Maneuvering the hinge feels a bit unwieldy on larger models, but the smaller, lighter Fit 11A is easier to handle. Sony’s design provides many of the advantages of Lenovo’s Yoga, but with the added benefit of covering the keyboard during tablet use. Anyone who intends to use their convertible PC as a tablet just as often as a laptop may find the Fit 11A a better choice.

We also like the look of the “Triluminos” 1080p display, which has a sharp, colorful picture and was bright enough to be usable under the glare of the show room’s lights. Responses to changes in orientation were quick, too, which made converting from one mode to another a seamless experience.

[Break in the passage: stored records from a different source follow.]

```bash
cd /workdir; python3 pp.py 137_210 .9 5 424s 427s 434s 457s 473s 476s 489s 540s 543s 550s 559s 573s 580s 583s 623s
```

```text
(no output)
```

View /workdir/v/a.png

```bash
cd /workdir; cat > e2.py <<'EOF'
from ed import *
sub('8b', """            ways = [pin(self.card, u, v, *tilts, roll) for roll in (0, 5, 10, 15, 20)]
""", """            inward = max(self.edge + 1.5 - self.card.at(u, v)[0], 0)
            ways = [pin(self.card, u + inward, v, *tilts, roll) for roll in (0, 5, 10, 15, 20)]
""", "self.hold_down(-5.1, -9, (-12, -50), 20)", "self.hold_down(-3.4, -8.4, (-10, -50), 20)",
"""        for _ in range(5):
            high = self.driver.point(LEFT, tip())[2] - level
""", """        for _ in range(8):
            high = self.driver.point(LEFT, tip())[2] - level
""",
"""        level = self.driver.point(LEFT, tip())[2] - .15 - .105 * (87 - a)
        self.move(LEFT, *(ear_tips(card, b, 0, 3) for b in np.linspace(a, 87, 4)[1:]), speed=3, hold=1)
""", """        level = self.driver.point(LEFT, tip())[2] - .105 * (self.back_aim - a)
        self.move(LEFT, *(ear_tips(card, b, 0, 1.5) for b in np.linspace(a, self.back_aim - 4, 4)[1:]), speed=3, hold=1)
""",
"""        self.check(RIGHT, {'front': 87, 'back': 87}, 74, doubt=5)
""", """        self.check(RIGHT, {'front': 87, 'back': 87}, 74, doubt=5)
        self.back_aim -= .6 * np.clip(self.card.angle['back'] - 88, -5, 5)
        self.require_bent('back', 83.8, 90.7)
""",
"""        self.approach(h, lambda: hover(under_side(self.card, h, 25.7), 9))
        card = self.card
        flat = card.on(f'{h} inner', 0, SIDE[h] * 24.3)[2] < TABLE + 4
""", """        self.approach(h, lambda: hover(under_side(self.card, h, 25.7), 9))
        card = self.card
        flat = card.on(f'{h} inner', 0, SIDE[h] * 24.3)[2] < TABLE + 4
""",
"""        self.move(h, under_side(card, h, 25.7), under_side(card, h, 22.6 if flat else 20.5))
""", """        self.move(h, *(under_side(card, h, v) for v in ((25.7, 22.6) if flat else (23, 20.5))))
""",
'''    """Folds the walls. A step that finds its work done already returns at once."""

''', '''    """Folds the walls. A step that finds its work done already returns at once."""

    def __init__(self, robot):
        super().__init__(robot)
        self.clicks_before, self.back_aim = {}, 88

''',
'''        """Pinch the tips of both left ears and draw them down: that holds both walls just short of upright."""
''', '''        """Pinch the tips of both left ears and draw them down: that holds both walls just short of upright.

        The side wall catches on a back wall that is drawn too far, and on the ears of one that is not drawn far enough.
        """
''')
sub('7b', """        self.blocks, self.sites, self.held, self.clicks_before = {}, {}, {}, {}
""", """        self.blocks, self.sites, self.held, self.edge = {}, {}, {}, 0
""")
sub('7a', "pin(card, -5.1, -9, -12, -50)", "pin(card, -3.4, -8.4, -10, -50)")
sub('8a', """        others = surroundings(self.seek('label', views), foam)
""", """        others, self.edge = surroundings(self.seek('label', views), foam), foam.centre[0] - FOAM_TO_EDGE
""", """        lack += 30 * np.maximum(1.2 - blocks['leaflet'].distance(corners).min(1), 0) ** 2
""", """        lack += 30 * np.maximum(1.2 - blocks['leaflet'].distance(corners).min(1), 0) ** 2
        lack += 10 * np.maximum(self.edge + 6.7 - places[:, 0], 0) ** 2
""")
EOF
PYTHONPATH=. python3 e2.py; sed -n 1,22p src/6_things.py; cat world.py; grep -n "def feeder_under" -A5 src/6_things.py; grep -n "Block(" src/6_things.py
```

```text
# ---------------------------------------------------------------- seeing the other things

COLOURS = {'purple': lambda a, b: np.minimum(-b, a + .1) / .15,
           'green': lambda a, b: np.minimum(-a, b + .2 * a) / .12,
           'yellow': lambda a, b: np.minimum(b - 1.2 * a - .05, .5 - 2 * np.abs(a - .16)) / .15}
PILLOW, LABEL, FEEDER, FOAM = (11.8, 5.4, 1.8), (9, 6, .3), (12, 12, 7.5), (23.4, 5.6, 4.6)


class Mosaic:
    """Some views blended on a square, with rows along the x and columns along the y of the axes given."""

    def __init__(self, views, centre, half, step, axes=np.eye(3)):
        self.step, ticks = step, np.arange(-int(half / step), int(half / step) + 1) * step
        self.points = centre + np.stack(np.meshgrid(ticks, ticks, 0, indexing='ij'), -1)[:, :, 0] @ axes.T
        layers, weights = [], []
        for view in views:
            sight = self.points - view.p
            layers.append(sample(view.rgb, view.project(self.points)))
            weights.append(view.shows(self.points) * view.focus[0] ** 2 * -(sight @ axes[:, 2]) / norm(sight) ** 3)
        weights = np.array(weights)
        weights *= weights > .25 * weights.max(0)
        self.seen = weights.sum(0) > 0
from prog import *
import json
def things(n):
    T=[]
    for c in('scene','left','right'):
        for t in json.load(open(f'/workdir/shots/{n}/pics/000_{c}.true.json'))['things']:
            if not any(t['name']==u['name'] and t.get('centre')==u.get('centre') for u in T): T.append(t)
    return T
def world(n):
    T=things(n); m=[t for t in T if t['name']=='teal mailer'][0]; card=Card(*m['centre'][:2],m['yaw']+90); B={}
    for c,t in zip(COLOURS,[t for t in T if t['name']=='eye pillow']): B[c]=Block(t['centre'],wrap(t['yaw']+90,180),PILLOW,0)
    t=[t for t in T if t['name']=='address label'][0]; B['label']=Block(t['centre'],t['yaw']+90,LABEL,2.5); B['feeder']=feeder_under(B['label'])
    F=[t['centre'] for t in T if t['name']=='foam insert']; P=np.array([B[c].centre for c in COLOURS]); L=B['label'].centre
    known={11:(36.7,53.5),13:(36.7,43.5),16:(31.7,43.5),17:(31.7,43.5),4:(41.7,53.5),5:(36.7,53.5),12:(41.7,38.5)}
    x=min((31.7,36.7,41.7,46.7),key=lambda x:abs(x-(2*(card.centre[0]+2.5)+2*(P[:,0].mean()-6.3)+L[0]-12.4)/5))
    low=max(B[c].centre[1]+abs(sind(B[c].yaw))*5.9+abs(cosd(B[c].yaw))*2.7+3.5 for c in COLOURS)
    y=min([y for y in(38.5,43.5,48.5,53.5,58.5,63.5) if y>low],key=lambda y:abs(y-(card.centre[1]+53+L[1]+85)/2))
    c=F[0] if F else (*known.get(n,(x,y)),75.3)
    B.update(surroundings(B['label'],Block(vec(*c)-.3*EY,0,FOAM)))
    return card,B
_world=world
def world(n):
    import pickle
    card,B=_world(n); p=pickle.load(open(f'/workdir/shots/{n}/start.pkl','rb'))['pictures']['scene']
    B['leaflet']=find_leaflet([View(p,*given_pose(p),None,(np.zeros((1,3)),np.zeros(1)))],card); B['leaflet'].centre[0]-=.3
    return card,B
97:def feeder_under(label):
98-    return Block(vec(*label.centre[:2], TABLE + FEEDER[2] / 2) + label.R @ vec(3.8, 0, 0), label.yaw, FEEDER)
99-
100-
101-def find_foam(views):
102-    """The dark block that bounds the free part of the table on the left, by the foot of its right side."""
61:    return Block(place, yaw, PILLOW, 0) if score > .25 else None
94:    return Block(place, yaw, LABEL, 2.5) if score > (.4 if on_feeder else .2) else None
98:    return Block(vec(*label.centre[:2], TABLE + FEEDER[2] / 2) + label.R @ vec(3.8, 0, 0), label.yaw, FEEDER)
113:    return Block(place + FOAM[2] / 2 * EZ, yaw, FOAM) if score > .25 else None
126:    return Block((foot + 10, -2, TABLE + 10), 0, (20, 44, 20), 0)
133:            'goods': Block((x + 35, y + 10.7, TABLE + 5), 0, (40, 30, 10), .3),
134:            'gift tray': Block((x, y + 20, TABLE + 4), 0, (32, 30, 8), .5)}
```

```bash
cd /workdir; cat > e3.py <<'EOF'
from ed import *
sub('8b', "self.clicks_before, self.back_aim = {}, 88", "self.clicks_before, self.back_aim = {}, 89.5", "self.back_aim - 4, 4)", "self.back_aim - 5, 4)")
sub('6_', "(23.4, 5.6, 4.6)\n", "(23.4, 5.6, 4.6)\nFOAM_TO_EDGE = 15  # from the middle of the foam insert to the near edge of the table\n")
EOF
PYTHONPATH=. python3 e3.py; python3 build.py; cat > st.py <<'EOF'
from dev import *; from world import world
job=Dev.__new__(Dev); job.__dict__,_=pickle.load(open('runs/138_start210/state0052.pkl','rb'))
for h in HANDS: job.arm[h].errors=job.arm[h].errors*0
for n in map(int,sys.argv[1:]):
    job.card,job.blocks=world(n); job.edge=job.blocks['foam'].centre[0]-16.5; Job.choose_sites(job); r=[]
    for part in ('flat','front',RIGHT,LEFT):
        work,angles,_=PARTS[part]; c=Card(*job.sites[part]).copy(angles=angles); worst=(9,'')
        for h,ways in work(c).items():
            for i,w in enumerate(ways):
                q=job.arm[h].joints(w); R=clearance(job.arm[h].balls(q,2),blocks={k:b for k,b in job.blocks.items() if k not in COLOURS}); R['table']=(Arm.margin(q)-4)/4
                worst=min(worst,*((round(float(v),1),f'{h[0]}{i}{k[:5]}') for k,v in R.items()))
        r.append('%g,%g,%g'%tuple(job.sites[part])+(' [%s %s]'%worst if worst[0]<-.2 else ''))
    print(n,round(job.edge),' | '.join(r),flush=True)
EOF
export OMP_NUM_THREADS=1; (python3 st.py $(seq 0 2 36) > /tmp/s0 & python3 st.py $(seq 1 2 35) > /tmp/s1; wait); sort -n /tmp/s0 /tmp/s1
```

The Fit 11A does have a few issues, however, and most of them are related to the hinge. While it does its job well, the hinge is more complex than those used by Lenovo’s IdeaPad Yoga 2 or the Dell XPS 12. This means weight comes to a 2.82 pounds, a bit hefty for an 11-inch system, and the chassis is quite thick. Yet that thickness doesn’t translate to knockout performance; an Intel Pentium processor, rather than an Intel Core, lurks inside.

We also had some reservations about the keyboard. The layout is fine and almost every millimeter of available space is used, but individual key caps are small and can throw off speedy touch-typists.

Aesthetically, the Fit 11A looks good on its own, but the show floor proved the brushed metal exterior is quite the fingerprint magnet. Worse, smudges seemed to persist despite tireless buffing and scrubbing by Sony’s booth workers. There’s something about the exterior metal that absorbs, rather than resists, greasy palms.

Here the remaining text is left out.